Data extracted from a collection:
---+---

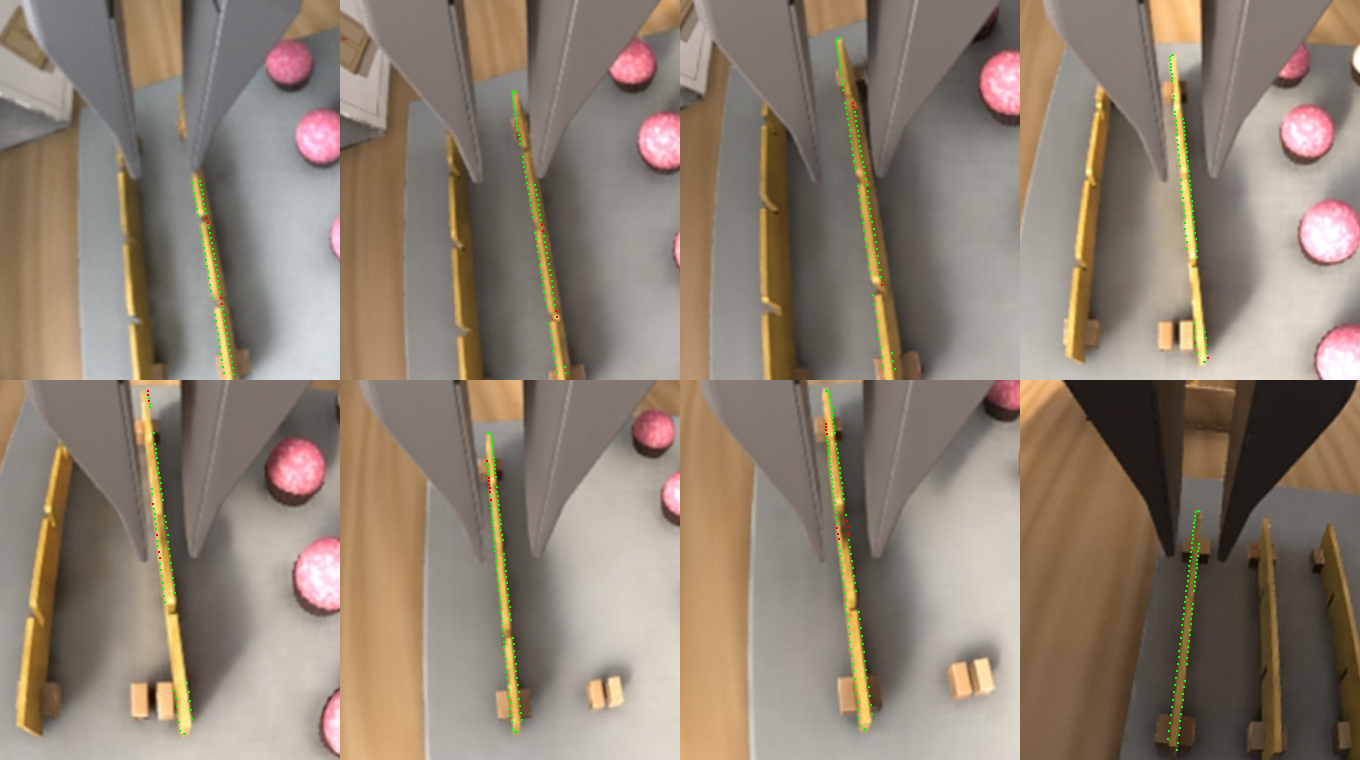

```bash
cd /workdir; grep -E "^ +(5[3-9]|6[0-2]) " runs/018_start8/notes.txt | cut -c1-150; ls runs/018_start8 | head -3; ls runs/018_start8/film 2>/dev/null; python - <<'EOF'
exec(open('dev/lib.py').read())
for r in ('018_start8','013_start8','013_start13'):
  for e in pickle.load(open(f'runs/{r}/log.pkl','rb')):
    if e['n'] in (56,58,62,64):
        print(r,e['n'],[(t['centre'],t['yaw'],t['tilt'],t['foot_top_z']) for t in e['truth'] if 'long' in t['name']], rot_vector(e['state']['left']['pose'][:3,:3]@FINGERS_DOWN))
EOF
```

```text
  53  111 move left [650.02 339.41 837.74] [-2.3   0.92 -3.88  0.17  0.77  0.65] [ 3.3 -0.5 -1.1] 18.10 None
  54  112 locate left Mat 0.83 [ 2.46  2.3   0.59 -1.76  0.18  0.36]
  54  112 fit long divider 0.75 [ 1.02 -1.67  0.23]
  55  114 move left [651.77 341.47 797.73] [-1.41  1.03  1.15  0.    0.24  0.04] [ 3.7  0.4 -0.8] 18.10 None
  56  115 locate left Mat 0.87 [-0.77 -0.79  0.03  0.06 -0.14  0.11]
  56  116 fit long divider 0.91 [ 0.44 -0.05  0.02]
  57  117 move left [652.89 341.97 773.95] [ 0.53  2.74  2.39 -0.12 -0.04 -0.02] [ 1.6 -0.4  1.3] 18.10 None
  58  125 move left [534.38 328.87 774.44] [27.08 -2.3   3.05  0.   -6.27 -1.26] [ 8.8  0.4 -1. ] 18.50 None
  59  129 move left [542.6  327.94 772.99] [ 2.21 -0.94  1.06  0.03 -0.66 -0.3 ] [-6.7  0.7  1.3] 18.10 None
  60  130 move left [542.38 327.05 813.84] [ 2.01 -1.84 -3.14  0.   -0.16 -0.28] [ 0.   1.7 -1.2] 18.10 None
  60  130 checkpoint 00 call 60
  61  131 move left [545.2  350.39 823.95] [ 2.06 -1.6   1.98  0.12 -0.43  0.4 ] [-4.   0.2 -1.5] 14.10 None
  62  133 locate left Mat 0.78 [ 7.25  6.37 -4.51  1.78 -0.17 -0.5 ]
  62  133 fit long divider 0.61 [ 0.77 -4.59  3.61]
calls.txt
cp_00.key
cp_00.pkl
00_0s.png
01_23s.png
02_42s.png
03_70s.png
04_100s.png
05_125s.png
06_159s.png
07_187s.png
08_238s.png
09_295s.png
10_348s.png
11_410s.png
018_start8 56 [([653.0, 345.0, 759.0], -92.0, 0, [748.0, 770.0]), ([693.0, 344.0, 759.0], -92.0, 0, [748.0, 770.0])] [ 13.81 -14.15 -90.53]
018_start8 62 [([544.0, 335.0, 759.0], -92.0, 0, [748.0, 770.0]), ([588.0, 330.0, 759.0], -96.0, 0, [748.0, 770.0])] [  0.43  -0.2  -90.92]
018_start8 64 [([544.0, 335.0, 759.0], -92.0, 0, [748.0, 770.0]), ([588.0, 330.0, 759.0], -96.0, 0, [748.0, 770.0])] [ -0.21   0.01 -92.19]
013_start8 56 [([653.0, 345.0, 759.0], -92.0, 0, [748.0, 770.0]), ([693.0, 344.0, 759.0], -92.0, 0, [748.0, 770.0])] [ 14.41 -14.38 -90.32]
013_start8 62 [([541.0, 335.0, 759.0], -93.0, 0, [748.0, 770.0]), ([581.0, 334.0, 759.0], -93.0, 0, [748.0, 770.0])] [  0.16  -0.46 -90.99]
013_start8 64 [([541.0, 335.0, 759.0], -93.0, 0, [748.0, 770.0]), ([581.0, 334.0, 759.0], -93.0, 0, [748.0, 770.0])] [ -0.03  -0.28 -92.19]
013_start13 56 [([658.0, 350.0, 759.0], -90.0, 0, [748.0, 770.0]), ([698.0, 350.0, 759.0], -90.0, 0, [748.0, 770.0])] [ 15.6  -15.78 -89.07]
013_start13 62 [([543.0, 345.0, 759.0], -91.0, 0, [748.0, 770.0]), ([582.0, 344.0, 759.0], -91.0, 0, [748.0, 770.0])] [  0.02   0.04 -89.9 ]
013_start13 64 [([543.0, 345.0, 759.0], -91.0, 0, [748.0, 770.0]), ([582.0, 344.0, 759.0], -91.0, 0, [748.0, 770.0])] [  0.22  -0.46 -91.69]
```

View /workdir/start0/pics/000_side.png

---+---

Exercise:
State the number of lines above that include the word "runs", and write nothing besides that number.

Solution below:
2